I have amended the post I put up some days ago regarding the myths we are sold by the commercial world. I have added the lines “Along with the mesh of mycorrhizal net that Life has cloaked the Earth with. These not only allow but actively encourage Life on Earth.”

I want to unfold that statement a little further.

The idea prevalent in the modern scientific world is that this is the only planet with life on it. Others simply do not have the conditions that will allow for this, we are assured. A deluge of water in which life has the chance to bask before it clambers on to the land in the form of lung-breathing fish who can withstand drought and bury themselves in the mud during the dry season.

However, as I have pointed out on more than one occasion, Life colonised the rocks in the form of fungi first of all. These then spread across the shores and form the mycorrhizal network that constitutes a large part of the humus of the soil.

It is on this mesh of living membranes that the later plants evolved and allowed the evolution of insects and animals to live off them. Nowhere in all of this is money mentioned.

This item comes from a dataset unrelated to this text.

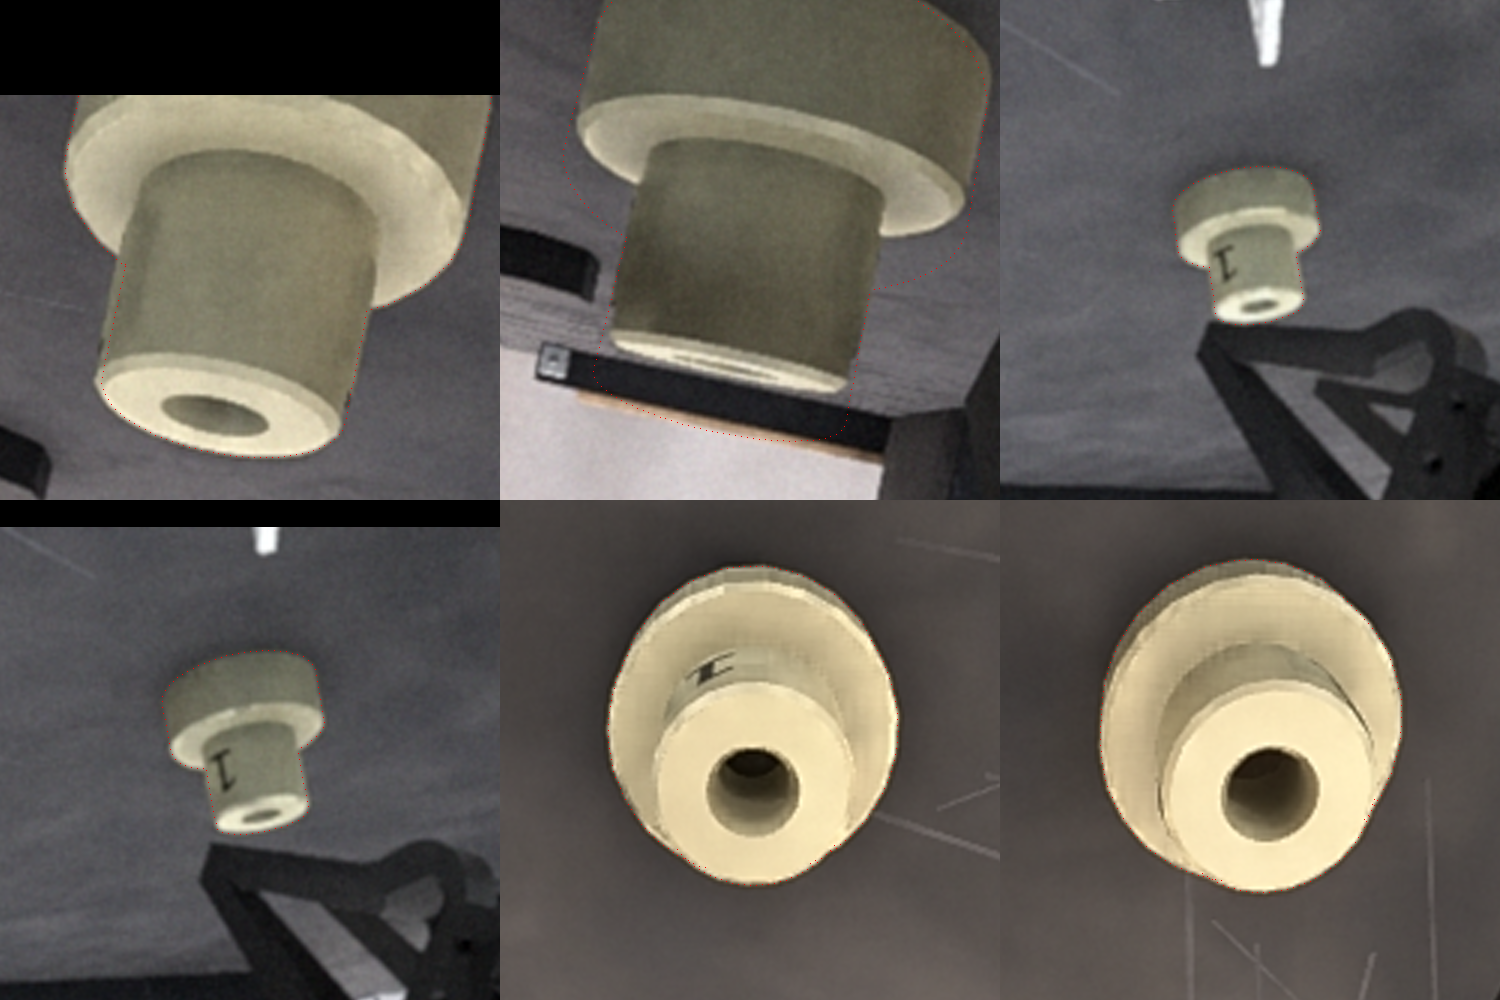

It took several million years for humanity to strangle itself with the concept of possession, ownership and wealth. Through thousands of years, following the recording of shipments from Sumeria to India, money has come to dominate the thinking of the human species. There are still those who can spurn money and return to their semi-deserted lands, and eke out a meagre living from the life they find there.

Sadly these are seen as anathema by the banking system which is doing its damnedest to enthral every living – and many it does not consider to be living at all – entity, into the trammels of mortgage, profit, career, ambition and pride. The attempt was made in the 19th Century to destroy the living economies of the Native American people. The railway was used as a means of breaking up the migration paths of the buffalo, and then seen as a means of dragging tourists on to the plains to slaughter willy-nilly, for the pure pleasure of indulging their blood lust. We have seen the many pictures of herds stripped of their skins and left to rot. Was this the beginning of consumerism, or was it already well-established?

What is not considered by those whose closely check the profit margin – for now they are doing the same thing with the Masai lands in Africa, tourism heralded as the saviour of a flagging economy – is that Life is only visiting this planet.

What does this mean? I hear the scoffing voices clamour.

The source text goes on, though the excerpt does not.